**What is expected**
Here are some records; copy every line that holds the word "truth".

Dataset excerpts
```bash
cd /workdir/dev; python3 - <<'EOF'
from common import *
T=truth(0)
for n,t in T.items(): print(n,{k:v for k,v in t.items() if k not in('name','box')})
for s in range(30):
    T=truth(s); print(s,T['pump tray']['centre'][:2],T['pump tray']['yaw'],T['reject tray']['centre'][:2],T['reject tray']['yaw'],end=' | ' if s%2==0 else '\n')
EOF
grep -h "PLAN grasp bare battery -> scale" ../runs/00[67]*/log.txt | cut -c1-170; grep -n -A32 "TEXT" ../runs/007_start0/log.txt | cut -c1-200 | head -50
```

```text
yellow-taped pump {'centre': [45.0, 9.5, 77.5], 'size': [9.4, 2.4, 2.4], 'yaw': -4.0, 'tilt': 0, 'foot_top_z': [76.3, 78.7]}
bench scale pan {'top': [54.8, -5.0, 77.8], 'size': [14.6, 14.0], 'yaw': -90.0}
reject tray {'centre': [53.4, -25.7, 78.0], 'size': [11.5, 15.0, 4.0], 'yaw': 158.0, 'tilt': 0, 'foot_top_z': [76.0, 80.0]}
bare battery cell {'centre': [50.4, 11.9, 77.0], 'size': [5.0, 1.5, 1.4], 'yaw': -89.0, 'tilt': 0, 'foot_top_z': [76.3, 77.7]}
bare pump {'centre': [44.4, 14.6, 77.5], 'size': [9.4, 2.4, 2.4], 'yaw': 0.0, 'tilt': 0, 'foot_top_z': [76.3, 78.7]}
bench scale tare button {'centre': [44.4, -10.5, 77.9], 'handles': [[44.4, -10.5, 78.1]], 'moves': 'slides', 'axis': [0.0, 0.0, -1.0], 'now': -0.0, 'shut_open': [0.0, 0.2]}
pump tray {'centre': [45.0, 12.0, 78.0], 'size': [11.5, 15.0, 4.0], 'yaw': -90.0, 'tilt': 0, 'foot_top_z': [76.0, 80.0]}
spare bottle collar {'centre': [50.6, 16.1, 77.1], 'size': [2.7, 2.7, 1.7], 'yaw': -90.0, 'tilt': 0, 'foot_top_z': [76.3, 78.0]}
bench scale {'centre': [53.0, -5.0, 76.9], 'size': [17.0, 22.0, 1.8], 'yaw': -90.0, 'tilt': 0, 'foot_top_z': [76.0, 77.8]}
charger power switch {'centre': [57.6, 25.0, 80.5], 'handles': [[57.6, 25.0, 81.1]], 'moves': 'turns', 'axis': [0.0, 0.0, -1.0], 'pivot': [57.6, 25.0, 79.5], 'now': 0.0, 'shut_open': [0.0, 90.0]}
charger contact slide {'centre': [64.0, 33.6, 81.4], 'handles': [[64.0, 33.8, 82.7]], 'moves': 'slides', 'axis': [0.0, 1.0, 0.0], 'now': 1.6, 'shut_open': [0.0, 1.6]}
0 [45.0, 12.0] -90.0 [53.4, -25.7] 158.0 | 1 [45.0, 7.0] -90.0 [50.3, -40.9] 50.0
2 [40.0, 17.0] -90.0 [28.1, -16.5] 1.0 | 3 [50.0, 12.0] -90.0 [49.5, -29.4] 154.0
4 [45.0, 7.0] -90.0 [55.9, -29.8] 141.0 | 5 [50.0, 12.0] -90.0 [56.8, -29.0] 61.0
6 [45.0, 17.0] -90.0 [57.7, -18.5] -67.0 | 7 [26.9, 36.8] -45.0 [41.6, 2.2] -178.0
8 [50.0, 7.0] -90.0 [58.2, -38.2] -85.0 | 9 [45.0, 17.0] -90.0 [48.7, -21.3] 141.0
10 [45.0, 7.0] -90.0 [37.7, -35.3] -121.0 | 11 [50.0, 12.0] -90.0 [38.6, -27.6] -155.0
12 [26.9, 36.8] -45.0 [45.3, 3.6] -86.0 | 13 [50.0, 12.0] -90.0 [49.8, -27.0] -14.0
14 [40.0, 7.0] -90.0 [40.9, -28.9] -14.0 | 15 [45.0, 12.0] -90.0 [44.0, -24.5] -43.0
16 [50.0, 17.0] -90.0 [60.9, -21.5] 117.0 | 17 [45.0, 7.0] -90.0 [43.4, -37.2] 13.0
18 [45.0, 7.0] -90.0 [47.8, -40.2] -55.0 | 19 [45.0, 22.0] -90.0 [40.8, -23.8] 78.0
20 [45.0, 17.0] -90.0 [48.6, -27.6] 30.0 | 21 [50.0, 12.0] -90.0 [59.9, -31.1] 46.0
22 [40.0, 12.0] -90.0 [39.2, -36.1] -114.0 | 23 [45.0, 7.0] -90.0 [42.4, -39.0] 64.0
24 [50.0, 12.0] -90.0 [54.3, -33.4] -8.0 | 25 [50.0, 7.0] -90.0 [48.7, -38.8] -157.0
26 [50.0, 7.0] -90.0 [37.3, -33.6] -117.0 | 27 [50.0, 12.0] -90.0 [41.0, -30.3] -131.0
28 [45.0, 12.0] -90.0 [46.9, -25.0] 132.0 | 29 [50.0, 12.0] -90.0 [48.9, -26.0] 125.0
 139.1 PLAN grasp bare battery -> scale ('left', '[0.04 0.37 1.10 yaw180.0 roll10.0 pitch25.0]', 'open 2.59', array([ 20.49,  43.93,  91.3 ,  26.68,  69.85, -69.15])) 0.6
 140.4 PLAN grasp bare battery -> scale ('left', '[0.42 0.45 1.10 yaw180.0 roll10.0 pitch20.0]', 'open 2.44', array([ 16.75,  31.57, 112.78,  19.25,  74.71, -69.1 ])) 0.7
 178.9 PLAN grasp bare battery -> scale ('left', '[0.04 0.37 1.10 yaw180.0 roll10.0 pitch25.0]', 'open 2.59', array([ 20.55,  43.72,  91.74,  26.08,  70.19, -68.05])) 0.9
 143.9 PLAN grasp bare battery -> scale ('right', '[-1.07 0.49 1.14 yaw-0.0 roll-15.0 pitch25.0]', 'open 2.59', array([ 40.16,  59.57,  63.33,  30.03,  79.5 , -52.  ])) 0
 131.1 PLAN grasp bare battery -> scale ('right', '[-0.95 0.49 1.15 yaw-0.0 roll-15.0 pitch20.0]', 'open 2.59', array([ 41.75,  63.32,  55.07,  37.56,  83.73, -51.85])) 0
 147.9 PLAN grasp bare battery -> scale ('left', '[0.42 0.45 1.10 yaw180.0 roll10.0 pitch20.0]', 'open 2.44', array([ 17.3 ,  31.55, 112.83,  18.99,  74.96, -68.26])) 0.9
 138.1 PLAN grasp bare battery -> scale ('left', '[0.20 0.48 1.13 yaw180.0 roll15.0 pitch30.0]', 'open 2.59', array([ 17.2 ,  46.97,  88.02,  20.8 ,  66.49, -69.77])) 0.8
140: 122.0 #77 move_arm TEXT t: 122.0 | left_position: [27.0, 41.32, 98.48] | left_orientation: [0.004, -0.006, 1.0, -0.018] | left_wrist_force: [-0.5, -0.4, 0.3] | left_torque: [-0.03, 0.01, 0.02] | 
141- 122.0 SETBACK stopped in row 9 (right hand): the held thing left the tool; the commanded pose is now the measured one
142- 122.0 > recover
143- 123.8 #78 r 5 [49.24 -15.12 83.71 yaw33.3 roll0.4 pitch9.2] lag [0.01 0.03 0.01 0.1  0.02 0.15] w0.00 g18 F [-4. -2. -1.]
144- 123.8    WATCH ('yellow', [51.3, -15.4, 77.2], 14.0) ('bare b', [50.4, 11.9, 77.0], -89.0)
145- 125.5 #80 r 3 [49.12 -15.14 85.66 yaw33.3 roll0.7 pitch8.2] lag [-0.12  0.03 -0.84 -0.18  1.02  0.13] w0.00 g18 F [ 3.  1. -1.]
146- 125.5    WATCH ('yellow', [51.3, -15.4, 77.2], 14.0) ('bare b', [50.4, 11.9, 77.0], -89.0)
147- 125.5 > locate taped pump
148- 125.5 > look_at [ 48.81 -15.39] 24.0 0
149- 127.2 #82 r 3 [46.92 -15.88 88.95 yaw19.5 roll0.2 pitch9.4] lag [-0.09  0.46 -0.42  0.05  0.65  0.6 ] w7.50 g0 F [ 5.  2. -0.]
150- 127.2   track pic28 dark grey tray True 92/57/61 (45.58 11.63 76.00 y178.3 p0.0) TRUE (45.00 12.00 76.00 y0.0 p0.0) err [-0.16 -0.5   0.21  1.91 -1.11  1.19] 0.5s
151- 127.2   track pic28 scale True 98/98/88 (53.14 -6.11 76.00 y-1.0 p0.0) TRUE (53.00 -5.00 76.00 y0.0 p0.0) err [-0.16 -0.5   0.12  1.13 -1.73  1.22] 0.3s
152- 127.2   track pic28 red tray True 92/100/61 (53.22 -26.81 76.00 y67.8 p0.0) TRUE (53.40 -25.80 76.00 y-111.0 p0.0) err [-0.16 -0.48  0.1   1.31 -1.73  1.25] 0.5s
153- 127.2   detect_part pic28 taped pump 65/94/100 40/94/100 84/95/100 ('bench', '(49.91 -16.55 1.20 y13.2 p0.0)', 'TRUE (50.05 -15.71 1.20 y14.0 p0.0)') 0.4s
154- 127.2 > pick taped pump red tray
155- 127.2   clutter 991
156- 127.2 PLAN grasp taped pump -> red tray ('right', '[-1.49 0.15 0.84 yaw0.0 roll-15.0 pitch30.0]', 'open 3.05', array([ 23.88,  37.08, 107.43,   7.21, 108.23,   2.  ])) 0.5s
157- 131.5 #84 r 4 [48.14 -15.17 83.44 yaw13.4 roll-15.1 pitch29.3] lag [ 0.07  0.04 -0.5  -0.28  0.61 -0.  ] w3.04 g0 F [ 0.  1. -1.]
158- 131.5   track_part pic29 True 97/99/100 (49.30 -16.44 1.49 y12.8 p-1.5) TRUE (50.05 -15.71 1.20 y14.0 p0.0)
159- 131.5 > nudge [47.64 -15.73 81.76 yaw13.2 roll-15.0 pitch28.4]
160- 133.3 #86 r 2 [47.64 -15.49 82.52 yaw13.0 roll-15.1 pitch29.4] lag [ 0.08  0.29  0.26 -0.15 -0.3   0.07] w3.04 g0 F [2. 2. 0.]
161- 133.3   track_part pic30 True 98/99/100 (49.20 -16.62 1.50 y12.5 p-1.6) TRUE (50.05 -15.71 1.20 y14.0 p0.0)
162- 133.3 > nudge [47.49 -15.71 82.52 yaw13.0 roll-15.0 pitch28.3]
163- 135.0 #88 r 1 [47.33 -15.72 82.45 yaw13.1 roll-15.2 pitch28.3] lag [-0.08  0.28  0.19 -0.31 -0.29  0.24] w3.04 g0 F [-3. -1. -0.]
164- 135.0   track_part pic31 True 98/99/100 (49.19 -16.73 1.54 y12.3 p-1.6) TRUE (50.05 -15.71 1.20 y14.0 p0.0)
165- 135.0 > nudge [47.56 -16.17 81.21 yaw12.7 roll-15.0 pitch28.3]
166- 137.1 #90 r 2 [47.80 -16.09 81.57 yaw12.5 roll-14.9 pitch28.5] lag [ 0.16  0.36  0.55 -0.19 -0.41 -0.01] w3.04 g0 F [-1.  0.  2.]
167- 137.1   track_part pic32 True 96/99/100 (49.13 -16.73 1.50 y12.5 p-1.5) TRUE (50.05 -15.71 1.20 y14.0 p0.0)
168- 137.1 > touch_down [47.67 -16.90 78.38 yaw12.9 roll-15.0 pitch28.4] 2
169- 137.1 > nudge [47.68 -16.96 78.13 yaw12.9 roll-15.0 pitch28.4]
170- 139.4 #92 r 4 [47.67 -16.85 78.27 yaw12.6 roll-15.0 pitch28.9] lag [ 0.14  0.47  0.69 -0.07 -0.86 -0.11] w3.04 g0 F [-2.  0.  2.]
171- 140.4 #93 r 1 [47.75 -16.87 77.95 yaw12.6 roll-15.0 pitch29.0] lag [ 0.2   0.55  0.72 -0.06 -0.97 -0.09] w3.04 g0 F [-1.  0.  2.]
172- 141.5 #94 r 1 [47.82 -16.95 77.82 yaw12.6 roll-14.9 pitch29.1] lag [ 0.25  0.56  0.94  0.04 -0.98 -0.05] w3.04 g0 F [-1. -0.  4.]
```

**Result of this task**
T=truth(0)
    T=truth(s); print(s,T['pump tray']['centre'][:2],T['pump tray']['yaw'],T['reject tray']['centre'][:2],T['reject tray']['yaw'],end=' | ' if s%2==0 else '\n')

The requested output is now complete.